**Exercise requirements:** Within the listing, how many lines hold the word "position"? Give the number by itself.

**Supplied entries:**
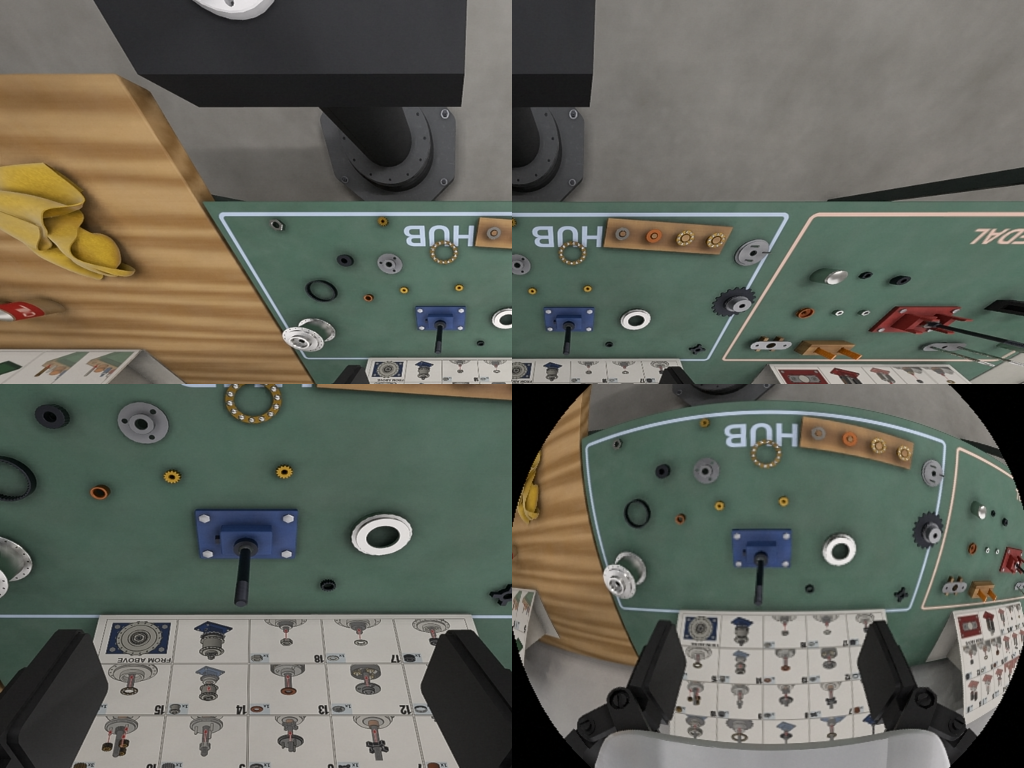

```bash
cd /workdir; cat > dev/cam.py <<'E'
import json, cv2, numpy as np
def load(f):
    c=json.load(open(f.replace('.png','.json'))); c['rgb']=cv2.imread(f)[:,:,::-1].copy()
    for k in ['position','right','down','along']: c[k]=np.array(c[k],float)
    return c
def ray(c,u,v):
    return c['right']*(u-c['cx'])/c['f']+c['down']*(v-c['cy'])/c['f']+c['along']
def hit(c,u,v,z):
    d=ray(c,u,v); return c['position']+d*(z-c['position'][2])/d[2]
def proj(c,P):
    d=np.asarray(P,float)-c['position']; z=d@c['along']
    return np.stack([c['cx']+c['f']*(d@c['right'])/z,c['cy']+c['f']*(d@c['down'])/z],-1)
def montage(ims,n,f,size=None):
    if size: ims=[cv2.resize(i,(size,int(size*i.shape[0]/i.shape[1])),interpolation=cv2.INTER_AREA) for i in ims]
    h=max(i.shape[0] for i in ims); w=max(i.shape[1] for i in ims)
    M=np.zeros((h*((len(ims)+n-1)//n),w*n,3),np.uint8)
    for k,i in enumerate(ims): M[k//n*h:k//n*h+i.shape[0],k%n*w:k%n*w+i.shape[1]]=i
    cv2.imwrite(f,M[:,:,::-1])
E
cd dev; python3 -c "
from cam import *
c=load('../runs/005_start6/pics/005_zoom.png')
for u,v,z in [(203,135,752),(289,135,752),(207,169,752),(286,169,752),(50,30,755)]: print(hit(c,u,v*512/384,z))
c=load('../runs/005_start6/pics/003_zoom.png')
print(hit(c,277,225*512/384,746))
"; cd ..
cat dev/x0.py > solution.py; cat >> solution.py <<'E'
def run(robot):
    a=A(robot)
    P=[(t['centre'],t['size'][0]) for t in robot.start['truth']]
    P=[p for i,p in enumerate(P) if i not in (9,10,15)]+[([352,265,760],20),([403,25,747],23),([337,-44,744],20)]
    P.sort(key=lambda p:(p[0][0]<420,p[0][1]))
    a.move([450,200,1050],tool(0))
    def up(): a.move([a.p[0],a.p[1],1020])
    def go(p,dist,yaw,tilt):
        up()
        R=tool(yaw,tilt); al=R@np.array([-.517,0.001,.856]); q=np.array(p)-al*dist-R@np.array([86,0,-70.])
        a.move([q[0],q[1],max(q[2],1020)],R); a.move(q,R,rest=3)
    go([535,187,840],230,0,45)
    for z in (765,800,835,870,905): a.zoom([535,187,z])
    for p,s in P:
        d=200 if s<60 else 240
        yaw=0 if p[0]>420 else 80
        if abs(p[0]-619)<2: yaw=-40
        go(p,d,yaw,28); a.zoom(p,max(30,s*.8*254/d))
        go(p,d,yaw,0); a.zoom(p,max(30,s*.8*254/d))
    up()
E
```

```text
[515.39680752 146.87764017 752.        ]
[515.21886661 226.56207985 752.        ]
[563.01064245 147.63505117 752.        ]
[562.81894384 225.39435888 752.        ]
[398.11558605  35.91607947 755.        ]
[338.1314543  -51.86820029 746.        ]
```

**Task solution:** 3